Kebijaksaan-kebijaksanaan ini selama 8 tahun telah menimbulkan kekecewaan massal terhadap kubu kanan yang dianggap gagal memperbaiki keadaan. (dikutip dari buku Ahmadinejad, David di Tengah Angkara Goliath, Penerbit Hikmah-Mizan)
[1] Rafsanjani, sebelum naik ke kursi kepresidenan, dan beberapa politisi berhasil meloloskan gagasannya untuk meniadakan jabatan perdana menteri (yang saat itu dipegang oleh pendukung kubu kiri, Mir Hosein Mousavi).
[2] Fenomena marginalisasi para veteran perang ini sempat diangkat ke layar lebar dalam film kontroversial berjudul Azanze Shishei. Film yang mirip dengan Born In Fourth of July –nya Oliver Stone ini dengan gamblang mengungkap kekecewaan terhadap program liberalisasi ekonomi dan industrialisasi di era Presiden Rafsanjani.
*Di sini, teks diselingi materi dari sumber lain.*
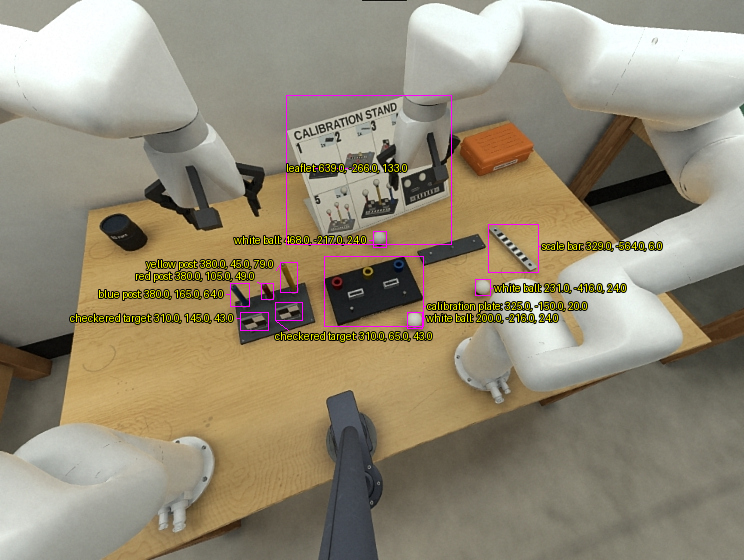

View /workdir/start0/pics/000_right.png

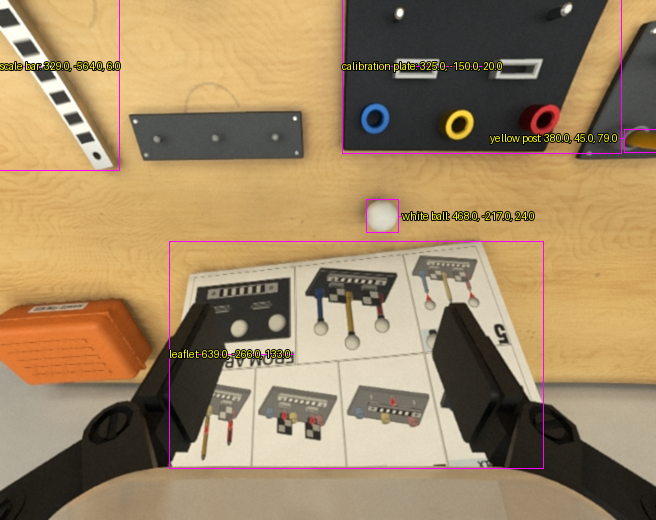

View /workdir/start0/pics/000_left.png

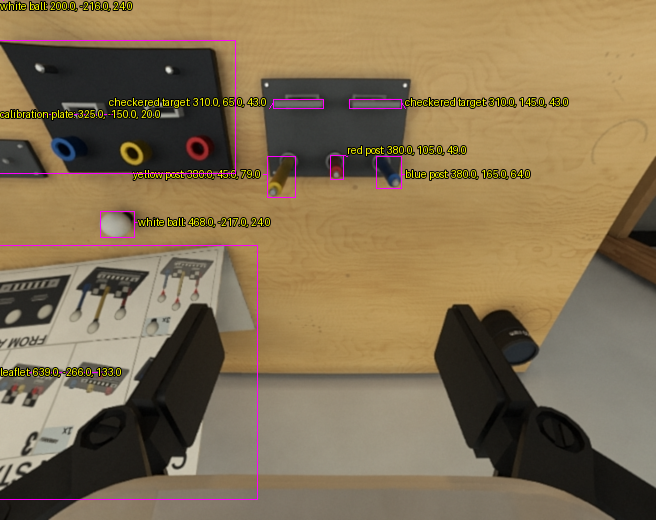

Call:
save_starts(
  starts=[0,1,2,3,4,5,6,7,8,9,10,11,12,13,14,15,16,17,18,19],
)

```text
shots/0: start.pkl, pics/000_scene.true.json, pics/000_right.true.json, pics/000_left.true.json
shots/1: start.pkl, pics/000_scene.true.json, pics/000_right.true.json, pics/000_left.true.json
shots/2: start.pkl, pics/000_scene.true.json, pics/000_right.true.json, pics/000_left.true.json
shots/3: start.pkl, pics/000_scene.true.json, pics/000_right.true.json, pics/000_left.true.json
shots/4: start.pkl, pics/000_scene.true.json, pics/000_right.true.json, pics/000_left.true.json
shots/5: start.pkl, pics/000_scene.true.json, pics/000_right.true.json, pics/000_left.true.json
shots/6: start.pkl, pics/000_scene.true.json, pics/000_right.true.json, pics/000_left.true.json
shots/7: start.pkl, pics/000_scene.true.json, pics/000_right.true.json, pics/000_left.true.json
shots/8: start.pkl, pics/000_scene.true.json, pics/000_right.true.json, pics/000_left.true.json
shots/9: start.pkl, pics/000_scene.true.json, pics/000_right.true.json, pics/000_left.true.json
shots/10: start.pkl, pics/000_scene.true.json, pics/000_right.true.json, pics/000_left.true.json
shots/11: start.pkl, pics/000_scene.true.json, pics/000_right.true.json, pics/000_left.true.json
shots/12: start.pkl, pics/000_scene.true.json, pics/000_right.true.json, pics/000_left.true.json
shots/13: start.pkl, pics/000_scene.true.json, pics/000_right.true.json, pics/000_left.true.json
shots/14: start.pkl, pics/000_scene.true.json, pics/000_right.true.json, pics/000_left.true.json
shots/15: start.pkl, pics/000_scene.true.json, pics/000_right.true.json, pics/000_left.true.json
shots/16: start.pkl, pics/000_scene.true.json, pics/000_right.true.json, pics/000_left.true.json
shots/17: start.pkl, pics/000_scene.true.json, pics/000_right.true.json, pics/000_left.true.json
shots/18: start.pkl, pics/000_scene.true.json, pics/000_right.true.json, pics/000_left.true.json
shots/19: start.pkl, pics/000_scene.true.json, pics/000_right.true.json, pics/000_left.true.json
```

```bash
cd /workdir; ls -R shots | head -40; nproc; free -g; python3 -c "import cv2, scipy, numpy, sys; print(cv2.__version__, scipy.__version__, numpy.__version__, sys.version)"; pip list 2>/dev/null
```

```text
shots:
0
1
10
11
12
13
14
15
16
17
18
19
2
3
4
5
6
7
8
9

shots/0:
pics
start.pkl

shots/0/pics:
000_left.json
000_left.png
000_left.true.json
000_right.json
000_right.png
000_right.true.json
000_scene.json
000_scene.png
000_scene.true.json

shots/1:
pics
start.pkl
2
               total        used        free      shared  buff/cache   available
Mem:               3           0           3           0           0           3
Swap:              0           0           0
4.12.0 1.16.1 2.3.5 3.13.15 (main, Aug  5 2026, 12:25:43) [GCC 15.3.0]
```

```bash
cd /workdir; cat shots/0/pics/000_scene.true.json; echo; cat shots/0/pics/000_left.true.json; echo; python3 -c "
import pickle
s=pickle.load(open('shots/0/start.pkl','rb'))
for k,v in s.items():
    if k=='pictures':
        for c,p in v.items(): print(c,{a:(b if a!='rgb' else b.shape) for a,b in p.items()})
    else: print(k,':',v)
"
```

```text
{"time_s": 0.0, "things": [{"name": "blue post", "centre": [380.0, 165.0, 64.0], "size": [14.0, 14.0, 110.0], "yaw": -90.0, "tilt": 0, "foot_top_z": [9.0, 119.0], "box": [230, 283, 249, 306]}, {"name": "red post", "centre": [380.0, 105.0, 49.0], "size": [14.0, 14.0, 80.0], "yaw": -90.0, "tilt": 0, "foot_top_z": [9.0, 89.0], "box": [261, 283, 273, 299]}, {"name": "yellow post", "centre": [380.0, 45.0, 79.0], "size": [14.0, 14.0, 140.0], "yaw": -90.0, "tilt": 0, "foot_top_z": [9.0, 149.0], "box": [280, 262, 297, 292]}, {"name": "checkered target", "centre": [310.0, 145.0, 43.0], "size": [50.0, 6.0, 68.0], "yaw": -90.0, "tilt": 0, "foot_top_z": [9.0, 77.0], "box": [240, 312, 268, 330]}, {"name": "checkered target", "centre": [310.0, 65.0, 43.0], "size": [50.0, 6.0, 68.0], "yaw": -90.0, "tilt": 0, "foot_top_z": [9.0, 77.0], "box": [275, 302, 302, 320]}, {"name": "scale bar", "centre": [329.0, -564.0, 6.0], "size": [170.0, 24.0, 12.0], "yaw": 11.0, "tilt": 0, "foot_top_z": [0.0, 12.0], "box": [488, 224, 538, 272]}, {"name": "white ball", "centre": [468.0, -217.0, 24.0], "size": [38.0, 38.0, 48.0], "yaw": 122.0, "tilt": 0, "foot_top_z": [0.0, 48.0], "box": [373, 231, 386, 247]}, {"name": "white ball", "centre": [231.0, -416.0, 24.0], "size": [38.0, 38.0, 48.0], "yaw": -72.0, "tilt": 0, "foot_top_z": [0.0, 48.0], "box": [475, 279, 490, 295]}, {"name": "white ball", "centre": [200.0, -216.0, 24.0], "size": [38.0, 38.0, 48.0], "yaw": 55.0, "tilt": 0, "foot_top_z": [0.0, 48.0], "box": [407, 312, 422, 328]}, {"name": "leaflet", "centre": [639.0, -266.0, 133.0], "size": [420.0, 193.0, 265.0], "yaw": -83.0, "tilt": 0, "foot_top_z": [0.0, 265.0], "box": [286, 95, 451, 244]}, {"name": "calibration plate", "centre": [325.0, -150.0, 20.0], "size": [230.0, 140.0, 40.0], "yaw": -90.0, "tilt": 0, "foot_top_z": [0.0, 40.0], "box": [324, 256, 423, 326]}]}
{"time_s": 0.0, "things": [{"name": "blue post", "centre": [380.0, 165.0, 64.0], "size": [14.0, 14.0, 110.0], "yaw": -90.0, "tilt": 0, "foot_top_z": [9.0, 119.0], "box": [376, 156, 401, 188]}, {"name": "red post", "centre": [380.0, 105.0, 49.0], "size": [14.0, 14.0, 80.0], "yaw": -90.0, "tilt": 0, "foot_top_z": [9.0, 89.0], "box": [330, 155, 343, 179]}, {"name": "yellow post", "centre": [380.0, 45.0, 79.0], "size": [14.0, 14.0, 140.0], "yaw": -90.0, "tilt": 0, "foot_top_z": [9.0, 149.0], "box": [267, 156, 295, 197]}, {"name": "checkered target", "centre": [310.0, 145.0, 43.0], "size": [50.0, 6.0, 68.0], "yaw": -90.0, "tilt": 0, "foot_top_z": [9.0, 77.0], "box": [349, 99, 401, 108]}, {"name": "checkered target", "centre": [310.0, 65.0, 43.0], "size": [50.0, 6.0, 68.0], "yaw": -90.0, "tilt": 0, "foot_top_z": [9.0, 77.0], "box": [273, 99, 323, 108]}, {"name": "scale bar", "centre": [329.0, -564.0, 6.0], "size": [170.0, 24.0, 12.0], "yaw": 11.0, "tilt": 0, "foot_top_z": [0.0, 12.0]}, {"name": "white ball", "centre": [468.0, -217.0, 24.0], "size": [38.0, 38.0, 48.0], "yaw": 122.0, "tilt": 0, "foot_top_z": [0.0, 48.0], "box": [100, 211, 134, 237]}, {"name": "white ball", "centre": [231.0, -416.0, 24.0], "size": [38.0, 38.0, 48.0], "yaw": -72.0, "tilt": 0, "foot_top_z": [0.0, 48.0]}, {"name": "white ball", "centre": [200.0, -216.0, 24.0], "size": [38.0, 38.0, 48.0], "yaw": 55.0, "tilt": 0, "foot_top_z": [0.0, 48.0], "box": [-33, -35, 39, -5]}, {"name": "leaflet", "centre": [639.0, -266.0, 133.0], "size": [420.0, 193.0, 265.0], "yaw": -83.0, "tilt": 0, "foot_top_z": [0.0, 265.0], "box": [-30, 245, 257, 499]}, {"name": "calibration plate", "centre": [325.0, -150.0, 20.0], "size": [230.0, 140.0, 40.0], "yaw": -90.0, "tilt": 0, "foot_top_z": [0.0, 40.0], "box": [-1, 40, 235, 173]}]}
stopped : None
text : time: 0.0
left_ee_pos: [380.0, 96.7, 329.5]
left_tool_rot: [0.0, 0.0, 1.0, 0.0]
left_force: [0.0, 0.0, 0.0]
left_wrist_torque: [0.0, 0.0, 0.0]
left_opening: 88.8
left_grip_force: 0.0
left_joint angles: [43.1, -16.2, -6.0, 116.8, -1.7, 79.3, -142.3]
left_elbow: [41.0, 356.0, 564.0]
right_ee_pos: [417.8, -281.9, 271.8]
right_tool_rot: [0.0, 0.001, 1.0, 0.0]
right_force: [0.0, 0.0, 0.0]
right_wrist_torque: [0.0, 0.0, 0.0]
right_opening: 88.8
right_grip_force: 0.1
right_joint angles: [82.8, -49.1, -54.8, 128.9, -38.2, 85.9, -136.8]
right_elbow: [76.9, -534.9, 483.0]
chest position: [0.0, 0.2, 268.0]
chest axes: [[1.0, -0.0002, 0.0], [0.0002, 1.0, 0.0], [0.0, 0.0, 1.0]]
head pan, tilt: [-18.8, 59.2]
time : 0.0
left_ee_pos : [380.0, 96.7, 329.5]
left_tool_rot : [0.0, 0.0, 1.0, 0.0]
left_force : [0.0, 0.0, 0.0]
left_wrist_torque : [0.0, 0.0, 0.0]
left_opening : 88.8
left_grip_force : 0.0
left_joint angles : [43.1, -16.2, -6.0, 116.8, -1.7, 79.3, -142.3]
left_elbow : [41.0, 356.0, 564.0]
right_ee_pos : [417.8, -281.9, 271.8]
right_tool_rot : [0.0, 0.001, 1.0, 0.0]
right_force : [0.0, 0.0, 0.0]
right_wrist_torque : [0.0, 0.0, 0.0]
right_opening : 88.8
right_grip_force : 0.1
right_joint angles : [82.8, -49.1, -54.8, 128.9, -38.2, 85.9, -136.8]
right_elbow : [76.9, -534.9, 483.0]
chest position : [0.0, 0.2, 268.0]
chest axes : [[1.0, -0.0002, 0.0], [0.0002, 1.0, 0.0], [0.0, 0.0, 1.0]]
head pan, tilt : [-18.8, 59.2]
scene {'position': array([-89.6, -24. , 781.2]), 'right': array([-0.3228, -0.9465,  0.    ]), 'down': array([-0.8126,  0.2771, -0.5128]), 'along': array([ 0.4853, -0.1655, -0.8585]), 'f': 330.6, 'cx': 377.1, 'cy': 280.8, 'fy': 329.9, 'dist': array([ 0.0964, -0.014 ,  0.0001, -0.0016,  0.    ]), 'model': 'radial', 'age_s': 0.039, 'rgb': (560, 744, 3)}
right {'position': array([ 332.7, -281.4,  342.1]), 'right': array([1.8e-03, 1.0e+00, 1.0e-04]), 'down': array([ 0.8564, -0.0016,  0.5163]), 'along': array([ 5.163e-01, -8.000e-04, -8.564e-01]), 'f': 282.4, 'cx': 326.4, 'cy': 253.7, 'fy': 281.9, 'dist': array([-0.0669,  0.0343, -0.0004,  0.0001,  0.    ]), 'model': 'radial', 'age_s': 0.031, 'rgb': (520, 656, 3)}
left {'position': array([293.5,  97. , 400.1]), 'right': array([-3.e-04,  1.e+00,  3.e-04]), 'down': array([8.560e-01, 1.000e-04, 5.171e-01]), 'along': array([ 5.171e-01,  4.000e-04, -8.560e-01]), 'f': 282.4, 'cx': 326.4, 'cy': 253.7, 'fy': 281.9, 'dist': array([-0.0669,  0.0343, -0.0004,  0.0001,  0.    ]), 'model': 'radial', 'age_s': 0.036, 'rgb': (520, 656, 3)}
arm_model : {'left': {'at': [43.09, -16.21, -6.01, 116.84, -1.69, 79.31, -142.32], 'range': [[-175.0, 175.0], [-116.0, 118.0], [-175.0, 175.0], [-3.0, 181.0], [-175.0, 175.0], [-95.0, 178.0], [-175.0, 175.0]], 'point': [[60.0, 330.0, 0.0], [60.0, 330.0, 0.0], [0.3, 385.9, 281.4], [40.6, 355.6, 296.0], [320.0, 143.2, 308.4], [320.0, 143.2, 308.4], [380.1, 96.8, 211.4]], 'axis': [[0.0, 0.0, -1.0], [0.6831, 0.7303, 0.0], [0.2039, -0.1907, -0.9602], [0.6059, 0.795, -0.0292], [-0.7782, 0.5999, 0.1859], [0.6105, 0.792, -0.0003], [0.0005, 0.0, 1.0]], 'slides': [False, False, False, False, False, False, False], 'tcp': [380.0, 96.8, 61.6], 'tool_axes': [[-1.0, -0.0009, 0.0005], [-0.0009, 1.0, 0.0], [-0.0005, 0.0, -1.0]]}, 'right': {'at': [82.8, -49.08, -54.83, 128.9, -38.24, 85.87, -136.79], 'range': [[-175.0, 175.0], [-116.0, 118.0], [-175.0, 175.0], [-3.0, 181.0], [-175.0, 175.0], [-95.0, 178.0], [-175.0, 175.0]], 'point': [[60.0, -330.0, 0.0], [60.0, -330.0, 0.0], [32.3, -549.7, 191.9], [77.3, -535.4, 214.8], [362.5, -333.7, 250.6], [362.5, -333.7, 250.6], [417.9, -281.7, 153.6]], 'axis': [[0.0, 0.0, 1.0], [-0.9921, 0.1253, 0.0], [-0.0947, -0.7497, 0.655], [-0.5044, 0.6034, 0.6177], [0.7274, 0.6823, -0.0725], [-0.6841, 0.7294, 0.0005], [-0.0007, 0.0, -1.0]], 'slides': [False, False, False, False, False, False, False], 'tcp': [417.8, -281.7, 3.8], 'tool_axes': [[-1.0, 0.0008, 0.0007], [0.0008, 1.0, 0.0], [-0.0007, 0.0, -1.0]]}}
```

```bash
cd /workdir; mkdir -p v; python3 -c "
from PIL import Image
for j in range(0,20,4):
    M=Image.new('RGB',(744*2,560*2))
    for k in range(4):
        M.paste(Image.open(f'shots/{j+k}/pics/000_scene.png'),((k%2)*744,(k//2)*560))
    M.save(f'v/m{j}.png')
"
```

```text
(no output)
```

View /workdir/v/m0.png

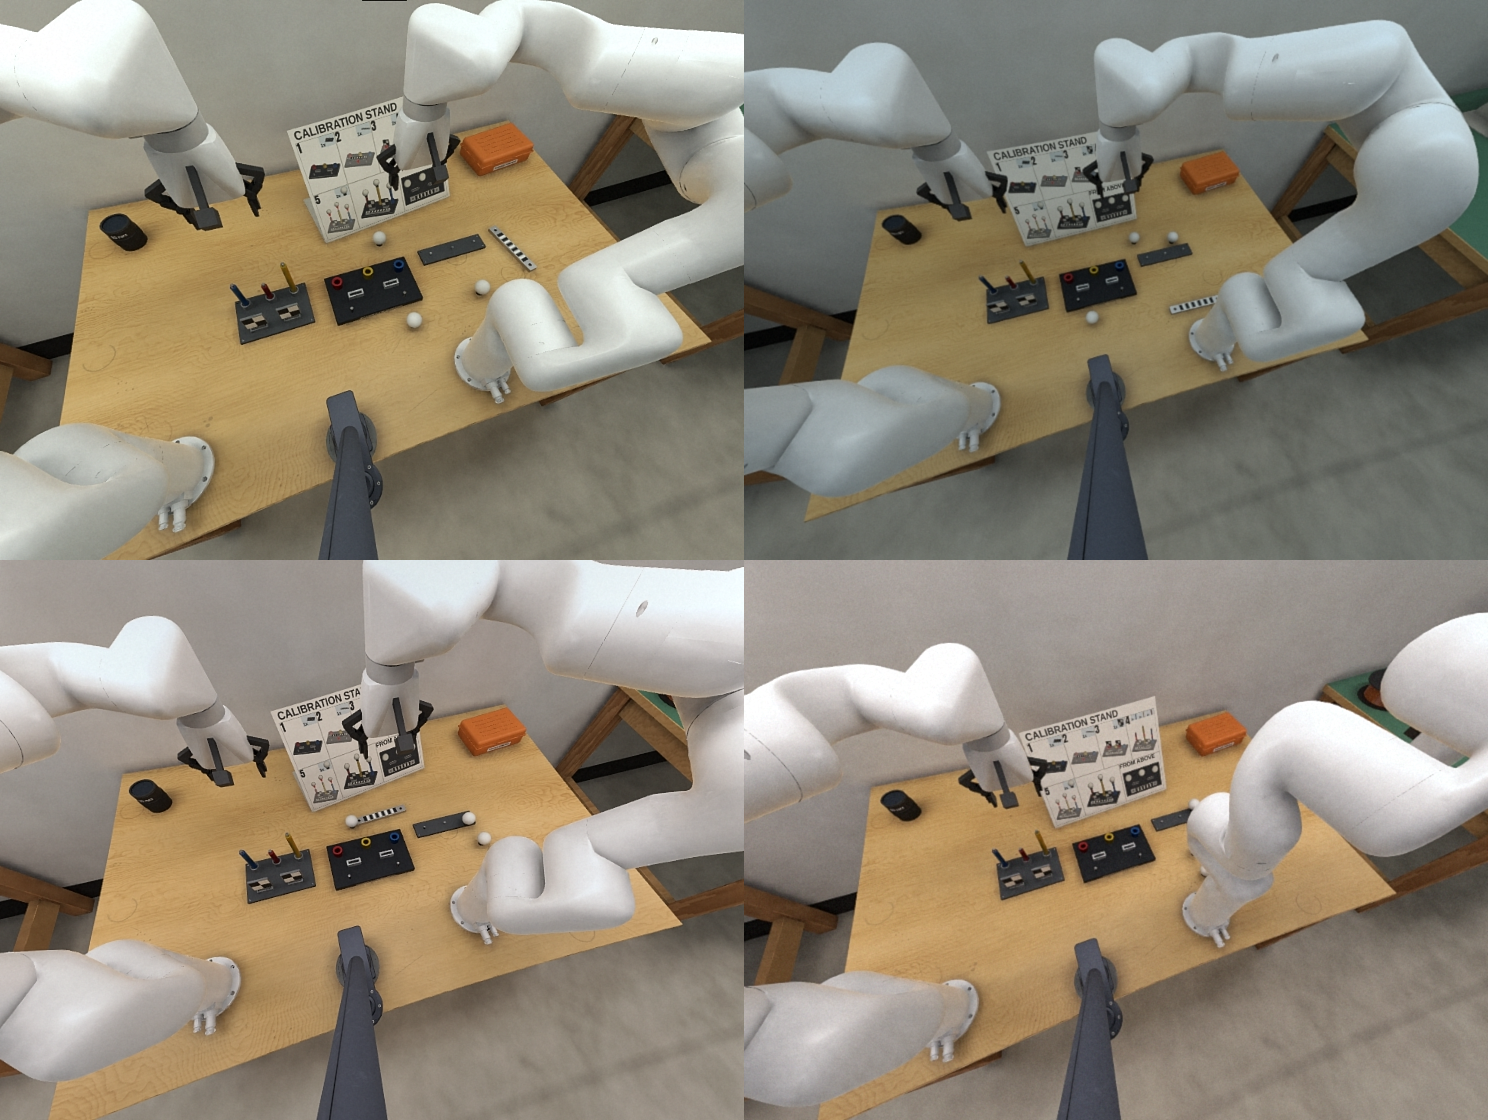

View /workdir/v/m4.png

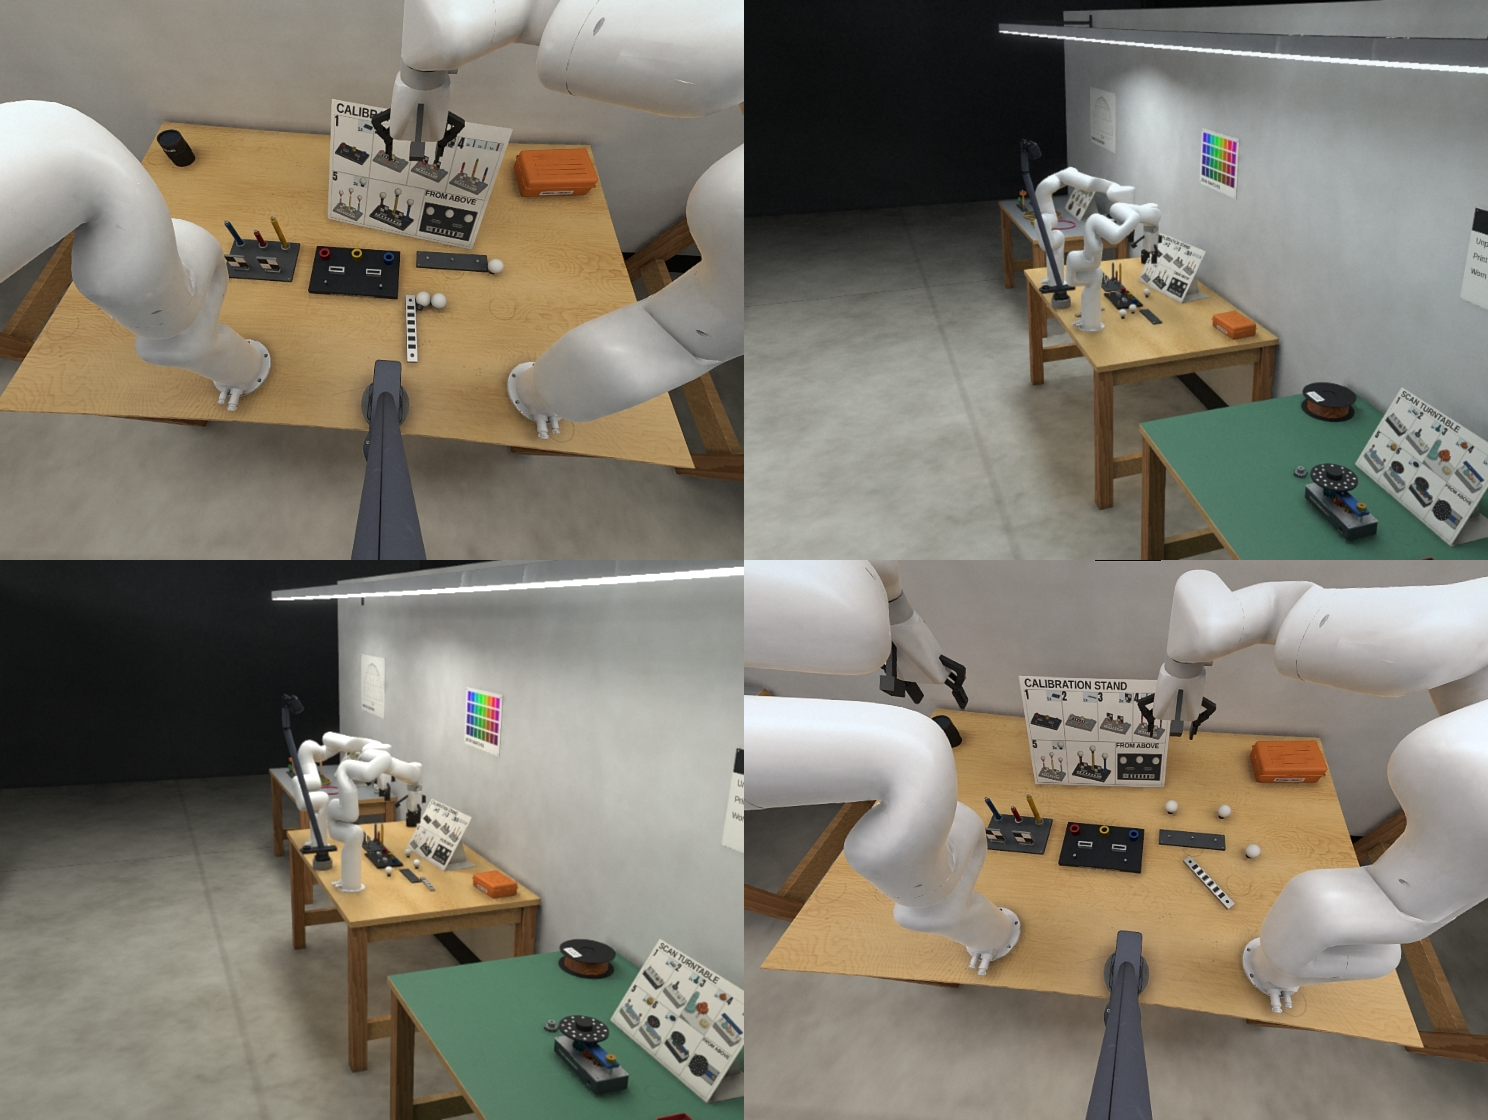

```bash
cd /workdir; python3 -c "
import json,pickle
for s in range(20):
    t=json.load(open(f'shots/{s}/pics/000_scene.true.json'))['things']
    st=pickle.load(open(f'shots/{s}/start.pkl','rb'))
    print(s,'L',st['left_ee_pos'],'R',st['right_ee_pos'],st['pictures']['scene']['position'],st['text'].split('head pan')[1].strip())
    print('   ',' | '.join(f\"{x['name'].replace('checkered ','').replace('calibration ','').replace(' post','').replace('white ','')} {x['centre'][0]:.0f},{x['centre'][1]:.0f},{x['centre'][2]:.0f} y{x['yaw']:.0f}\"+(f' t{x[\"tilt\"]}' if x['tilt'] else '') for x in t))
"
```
[3] Pemerintah Orde Baru pada selama beberapa tahun menjaga jarak dengan Iran seiring dengan maraknya gerakan-gerakan Islam yang menjadikan Revolusi Islam sebagai inspirasi perjuangan.
[4] Saat itu muncul suara lantang dari kalangan kanan yang mendesak agar Iran melupakan dendam lama dan segera melibatkan diri dalam pertempuran melawan AS dan sekutunya di Irak.